[Accred-Model] Letter to ICANN from RiskIQ

Rubens Kuhl rubensk at nic.br
Sun Apr 22 18:21:20 UTC 2018



> On 22 Apr 2018, at 14:46, <trachtenbergm at gtlaw.com> <trachtenbergm at gtlaw.com> wrote:
> 
> Rubens,
> 
> See some preliminary responses below to your responses. I will likely have additional ones later, but am traveling and these jump out at me:
> 
>> No contract can exempt parties from following applicable law, otherwise there would be no laws.
> 
> This is not true in the U.S.   In the U.S. Courts may choose to enforce some provisions in contracts even though they violate applicable law. If course I recognize that EU and EU member state law are applicable here in the relevant cases, but are you certain that the same is not true in all EU and member state courts? Have you done legal research on this or are you just making a logical conclusion? If the latter, often times logical conclusions and how the law is drafted or applied are not the same.

Not a legal research, not a logical conclusion; it's the experience of living in a civil law country, opposed to a case law country like the US. Welcome to our side of the world.

> I  would also point out that we do not know that showing registrant name and email violates GDPR and there is no evidence or indication that there is not a sufficient legitimate interest to display such that doesn't outweigh the data subject's interest in privacy.

You are welcome to make that point to DPAs and get them to say so. Before that happens, the many lawyers hired by contracted parties and ICANN seem to be in large agreement that they are. From the first part of the Hamilton papers:
https://www.icann.org/en/system/files/files/gdpr-memorandum-part1-16oct17-en.pdf <https://www.icann.org/en/system/files/files/gdpr-memorandum-part1-16oct17-en.pdf>

"Some of this data is clearly personal data (e.g. the name and address of a natural person)"
" Even if the information relates only to a legal person, it would still constitute personal data if, for instance, the company name includes the name of an identifiable natural person, if the contact address is a natural person’s residence or if the e-mail contact address contains the name of a natural person. "


> 
>> While WHOIS was an useful correlation tool, other techniques such as Passive DNS(2004) have been providing real good intelligence from actual attempts at bypassing security... so it's not fair to say that without WHOIS, everything falls apart.
> 
> This could only be said by someone who does not do online enforcement on an everyday or even regular basis. As someone who does, I can assure you that WhoIs is the foundation and starting  point for all online investigation and enforcement and without it those conducting such efforts to protect everyone, including you, like law enforcement, researchers, and intellectual property owners, will be blind. This is particularly the case that the majority of attacks now are not content (i.e.) website based. Without WhoIs that shows registrant name and email there is no effective online investigation and enforcement, plain and simple.

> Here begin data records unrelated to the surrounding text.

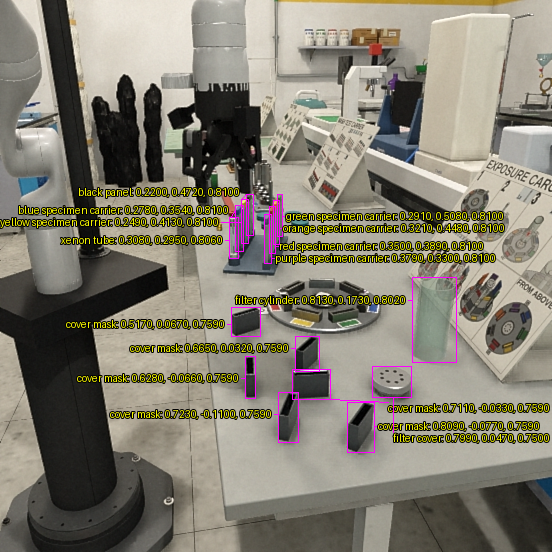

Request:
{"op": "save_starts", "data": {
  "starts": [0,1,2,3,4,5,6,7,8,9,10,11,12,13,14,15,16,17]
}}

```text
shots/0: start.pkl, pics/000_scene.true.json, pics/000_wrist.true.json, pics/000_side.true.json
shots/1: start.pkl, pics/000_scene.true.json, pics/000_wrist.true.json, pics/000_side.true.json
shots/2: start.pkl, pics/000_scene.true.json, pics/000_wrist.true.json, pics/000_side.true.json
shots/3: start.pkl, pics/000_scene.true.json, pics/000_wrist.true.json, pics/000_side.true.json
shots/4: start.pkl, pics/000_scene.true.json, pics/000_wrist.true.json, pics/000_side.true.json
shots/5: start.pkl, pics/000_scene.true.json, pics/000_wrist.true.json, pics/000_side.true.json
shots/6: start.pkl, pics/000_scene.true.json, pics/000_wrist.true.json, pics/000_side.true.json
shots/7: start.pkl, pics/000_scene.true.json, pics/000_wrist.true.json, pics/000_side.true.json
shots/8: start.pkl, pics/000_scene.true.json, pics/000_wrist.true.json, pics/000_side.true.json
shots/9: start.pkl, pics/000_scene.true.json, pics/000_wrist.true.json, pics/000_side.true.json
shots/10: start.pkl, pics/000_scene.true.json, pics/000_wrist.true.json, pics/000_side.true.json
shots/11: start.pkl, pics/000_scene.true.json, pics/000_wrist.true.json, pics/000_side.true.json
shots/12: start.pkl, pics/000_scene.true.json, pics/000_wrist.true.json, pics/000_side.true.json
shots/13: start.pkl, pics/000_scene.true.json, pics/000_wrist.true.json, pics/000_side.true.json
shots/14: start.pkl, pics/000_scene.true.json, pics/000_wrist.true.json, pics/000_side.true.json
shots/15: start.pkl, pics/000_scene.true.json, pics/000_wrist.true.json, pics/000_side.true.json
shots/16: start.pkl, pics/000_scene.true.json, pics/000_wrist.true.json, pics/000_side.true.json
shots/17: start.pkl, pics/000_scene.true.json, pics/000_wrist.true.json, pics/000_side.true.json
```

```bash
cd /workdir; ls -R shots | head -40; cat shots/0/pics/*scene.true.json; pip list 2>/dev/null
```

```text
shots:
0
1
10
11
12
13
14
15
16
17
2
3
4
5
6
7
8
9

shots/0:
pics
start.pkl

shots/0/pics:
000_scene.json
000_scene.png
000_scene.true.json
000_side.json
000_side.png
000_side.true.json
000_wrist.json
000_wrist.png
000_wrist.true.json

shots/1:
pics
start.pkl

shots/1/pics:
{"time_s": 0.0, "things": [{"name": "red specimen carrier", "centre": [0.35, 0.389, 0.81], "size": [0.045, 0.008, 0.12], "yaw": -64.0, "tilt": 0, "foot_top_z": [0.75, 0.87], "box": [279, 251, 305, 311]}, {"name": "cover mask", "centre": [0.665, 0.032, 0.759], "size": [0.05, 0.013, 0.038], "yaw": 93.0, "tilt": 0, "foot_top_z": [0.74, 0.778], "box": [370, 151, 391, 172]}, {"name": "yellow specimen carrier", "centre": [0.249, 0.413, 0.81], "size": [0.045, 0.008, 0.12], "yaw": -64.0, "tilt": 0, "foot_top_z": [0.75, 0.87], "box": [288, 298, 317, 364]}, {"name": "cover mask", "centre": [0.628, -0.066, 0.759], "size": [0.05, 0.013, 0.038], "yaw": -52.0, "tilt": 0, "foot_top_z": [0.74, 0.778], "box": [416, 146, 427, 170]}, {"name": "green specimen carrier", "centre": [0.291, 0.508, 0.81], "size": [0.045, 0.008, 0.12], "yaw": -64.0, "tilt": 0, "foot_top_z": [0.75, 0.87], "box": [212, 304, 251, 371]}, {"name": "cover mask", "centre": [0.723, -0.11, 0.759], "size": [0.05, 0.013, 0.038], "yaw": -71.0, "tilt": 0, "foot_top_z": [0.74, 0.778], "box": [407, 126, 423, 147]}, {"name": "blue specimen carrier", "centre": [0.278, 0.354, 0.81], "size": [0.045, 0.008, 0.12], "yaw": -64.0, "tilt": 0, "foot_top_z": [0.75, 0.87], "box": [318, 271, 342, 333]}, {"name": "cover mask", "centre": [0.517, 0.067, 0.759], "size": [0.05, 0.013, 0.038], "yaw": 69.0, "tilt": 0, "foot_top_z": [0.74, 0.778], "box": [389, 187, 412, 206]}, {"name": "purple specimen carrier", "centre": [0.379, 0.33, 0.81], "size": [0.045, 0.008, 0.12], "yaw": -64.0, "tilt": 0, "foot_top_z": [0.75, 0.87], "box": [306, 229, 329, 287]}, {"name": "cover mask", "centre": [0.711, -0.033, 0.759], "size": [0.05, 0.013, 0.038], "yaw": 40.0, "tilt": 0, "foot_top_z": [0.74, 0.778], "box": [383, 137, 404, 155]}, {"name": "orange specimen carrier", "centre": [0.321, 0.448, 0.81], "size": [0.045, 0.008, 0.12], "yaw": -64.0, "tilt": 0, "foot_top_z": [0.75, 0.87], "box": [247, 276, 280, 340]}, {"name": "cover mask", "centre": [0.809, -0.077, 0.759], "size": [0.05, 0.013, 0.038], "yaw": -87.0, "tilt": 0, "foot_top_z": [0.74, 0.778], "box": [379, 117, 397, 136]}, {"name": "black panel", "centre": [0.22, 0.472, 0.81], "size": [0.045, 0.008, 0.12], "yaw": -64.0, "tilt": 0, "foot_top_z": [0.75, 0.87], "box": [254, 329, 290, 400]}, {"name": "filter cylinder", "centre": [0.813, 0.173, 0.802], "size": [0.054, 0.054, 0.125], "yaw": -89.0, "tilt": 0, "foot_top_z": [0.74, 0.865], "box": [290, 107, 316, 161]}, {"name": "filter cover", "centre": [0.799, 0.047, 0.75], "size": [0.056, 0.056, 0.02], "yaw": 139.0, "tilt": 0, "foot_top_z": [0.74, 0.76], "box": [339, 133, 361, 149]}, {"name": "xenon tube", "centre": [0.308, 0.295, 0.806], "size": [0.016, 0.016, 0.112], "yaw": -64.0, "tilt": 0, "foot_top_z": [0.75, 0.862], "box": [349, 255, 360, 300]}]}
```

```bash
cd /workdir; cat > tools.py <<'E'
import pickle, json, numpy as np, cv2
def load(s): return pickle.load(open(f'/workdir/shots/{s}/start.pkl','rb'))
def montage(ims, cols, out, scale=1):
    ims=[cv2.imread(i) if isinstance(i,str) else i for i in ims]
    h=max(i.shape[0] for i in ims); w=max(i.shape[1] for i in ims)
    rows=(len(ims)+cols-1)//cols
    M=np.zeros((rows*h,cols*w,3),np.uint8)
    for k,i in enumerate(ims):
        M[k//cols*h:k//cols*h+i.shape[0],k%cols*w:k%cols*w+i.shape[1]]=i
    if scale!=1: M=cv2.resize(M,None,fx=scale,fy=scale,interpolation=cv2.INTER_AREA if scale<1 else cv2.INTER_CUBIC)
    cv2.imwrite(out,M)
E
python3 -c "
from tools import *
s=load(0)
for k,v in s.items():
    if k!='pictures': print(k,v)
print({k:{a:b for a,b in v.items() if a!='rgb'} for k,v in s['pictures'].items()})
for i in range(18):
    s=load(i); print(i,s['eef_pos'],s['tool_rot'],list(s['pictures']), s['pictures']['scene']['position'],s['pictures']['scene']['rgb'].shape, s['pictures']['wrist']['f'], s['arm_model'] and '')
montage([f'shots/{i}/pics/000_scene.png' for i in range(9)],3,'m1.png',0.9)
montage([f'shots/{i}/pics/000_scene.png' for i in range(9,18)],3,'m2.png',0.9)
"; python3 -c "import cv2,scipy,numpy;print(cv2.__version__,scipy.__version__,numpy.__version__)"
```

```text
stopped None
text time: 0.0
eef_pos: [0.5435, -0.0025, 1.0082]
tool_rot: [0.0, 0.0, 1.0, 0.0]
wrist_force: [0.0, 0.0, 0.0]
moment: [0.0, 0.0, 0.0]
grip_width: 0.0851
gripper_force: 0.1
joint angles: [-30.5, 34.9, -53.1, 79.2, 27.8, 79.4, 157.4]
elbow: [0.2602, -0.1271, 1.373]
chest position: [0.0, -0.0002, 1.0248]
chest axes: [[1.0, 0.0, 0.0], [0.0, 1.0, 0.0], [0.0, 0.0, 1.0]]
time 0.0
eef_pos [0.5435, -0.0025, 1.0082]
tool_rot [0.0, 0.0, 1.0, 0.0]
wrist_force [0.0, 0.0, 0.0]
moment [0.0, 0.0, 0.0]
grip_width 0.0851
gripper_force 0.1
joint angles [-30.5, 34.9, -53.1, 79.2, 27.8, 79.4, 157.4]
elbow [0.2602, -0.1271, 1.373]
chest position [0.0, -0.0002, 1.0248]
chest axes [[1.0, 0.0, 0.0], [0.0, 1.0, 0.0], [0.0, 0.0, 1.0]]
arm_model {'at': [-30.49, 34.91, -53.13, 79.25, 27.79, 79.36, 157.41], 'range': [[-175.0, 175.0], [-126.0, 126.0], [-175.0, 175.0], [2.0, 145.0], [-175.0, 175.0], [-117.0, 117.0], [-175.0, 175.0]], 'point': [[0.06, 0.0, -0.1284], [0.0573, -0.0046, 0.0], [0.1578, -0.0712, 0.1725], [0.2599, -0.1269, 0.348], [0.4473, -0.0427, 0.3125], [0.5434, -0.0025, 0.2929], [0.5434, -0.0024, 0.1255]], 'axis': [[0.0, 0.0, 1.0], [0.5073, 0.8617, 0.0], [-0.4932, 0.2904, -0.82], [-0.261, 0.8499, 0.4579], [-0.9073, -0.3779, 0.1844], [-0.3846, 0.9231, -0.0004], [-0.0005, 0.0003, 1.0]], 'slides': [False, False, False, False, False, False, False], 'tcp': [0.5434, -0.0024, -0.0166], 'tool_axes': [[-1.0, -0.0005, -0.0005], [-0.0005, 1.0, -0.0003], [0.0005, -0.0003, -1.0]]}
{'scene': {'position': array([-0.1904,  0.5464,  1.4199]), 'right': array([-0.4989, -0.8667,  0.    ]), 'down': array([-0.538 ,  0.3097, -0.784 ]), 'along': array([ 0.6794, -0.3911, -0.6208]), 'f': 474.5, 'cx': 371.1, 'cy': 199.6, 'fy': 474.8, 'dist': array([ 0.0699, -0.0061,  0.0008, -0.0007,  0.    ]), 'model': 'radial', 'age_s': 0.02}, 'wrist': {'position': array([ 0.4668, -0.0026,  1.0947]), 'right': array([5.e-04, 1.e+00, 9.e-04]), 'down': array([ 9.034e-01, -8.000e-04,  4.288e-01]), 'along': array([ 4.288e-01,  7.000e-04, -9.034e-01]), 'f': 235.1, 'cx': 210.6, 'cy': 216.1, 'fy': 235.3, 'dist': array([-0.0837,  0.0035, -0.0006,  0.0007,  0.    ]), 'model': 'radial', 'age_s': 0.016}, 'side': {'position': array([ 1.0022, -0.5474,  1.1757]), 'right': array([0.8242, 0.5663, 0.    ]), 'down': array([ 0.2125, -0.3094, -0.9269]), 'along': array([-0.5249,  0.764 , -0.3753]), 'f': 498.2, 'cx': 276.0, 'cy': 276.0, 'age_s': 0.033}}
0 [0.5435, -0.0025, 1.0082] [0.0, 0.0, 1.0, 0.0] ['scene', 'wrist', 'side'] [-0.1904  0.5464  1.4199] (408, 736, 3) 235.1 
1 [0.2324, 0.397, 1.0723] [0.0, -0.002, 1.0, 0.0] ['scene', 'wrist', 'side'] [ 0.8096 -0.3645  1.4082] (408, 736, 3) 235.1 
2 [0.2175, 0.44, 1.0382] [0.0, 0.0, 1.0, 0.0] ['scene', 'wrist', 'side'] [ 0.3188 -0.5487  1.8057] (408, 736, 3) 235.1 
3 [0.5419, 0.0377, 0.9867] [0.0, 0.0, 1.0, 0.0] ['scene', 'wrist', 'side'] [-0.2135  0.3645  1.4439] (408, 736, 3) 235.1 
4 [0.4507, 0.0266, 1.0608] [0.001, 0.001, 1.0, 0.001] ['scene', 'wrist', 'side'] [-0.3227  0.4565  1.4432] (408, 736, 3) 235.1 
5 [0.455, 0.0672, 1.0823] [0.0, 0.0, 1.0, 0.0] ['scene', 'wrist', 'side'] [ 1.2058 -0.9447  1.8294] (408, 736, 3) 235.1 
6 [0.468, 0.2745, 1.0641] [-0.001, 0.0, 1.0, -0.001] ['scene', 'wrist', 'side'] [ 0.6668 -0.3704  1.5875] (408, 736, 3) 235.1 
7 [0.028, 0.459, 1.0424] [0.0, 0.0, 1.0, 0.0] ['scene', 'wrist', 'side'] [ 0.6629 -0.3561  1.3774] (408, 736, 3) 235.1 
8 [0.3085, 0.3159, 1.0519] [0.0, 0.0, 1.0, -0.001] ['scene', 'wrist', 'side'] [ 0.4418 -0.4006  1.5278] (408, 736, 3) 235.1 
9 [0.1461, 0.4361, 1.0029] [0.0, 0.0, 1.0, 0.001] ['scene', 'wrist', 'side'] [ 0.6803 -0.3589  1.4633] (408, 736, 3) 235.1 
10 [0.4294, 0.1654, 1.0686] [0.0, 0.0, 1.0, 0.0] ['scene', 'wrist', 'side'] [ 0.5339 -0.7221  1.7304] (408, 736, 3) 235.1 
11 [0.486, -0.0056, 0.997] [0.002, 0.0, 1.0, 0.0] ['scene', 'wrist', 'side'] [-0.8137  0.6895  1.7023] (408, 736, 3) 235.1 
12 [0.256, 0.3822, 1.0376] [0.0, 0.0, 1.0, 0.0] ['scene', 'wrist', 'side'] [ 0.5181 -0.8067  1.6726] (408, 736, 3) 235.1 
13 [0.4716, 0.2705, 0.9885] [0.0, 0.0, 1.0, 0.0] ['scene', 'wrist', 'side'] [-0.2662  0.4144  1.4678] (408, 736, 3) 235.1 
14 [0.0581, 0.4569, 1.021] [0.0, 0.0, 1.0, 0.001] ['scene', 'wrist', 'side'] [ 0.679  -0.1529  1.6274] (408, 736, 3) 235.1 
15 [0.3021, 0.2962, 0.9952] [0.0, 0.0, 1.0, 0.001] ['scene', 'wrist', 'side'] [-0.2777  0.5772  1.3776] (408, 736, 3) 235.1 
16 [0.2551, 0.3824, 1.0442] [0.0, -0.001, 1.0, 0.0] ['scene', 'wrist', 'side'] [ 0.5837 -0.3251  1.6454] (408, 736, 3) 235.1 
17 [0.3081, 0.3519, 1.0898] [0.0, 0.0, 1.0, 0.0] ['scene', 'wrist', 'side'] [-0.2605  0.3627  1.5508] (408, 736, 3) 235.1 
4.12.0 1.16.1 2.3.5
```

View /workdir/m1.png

The problem with choosing an ad-hominem attack on someone you don't know is that it increases your odds of being wrong. I happen to take down a dozen domains a day as part of my mission as liaison to a threat intelligence community, and just last week I was coordinating a take-down of a 300+ domain set owned by a single criminal organisation. So,  I'm talking from 20+ years experience and technical knowledge when I say what other avenues there are to achieve the same goals.

And if this group wants to proceed towards a community-acceptable model, I strongly suggest to refrain from ad-hominem arguments.


> 
>> "force majeure" clause that, among other things, prevents liability from change of applicable law.
> 
> 
> Most force majeure clauses I have seen in contracts, including those governed by EU member state law do not include change in law as a trigger. Rather they refer to things like "Acts of God", strikes, and natural disasters. But even if such clauses do cover change in law, as I mentioned above, we do not know that showing registrant name and email violates GDPR and there is no evidence or indication that there is not a sufficient legitimate interest to display such that doesn't outweigh the data subject's interest in privacy.
> 

https://www.icann.org/en/system/files/correspondence/falque-pierrotin-to-chalaby-marby-06Dec17-en.pdf <https://www.icann.org/en/system/files/correspondence/falque-pierrotin-to-chalaby-marby-06Dec17-en.pdf>

"ICANN and the registries would also not be able to rely on a legitimate interest for making available all personal data in WHOIS directories to the general public."

But as I said before, cut the middle-man and get the DPAs to say exactly what you believe is right. Then anyone not agreeing would first have to challenge that in an European court, but still comply with it in the mean time.